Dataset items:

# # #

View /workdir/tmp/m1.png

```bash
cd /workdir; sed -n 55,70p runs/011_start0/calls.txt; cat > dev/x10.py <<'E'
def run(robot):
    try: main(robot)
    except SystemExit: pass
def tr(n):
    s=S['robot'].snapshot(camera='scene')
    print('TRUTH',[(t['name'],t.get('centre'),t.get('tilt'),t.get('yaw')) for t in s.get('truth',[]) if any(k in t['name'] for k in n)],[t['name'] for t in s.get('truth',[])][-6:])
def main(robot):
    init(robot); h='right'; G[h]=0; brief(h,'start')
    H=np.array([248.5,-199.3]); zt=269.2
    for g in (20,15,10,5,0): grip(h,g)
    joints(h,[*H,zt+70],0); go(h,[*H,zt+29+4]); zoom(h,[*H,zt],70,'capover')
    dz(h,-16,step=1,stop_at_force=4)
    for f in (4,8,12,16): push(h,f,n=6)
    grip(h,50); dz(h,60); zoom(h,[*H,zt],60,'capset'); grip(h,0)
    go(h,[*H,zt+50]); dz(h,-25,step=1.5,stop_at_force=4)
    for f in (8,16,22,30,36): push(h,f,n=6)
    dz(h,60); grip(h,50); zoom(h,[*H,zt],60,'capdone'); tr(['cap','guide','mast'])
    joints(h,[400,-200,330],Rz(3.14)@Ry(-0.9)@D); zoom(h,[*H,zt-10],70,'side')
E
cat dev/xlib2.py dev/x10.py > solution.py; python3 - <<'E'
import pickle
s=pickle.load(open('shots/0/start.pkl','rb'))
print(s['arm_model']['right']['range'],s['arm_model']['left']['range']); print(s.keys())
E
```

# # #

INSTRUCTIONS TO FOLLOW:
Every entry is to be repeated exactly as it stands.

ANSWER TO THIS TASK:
View /workdir/tmp/m1.png

```bash
cd /workdir; sed -n 55,70p runs/011_start0/calls.txt; cat > dev/x10.py <<'E'
def run(robot):
    try: main(robot)
    except SystemExit: pass
def tr(n):
    s=S['robot'].snapshot(camera='scene')
    print('TRUTH',[(t['name'],t.get('centre'),t.get('tilt'),t.get('yaw')) for t in s.get('truth',[]) if any(k in t['name'] for k in n)],[t['name'] for t in s.get('truth',[])][-6:])
def main(robot):
    init(robot); h='right'; G[h]=0; brief(h,'start')
    H=np.array([248.5,-199.3]); zt=269.2
    for g in (20,15,10,5,0): grip(h,g)
    joints(h,[*H,zt+70],0); go(h,[*H,zt+29+4]); zoom(h,[*H,zt],70,'capover')
    dz(h,-16,step=1,stop_at_force=4)
    for f in (4,8,12,16): push(h,f,n=6)
    grip(h,50); dz(h,60); zoom(h,[*H,zt],60,'capset'); grip(h,0)
    go(h,[*H,zt+50]); dz(h,-25,step=1.5,stop_at_force=4)
    for f in (8,16,22,30,36): push(h,f,n=6)
    dz(h,60); grip(h,50); zoom(h,[*H,zt],60,'capdone'); tr(['cap','guide','mast'])
    joints(h,[400,-200,330],Rz(3.14)@Ry(-0.9)@D); zoom(h,[*H,zt-10],70,'side')
E
cat dev/xlib2.py dev/x10.py > solution.py; python3 - <<'E'
import pickle
s=pickle.load(open('shots/0/start.pkl','rb'))
print(s['arm_model']['right']['range'],s['arm_model']['left']['range']); print(s.keys())
E
```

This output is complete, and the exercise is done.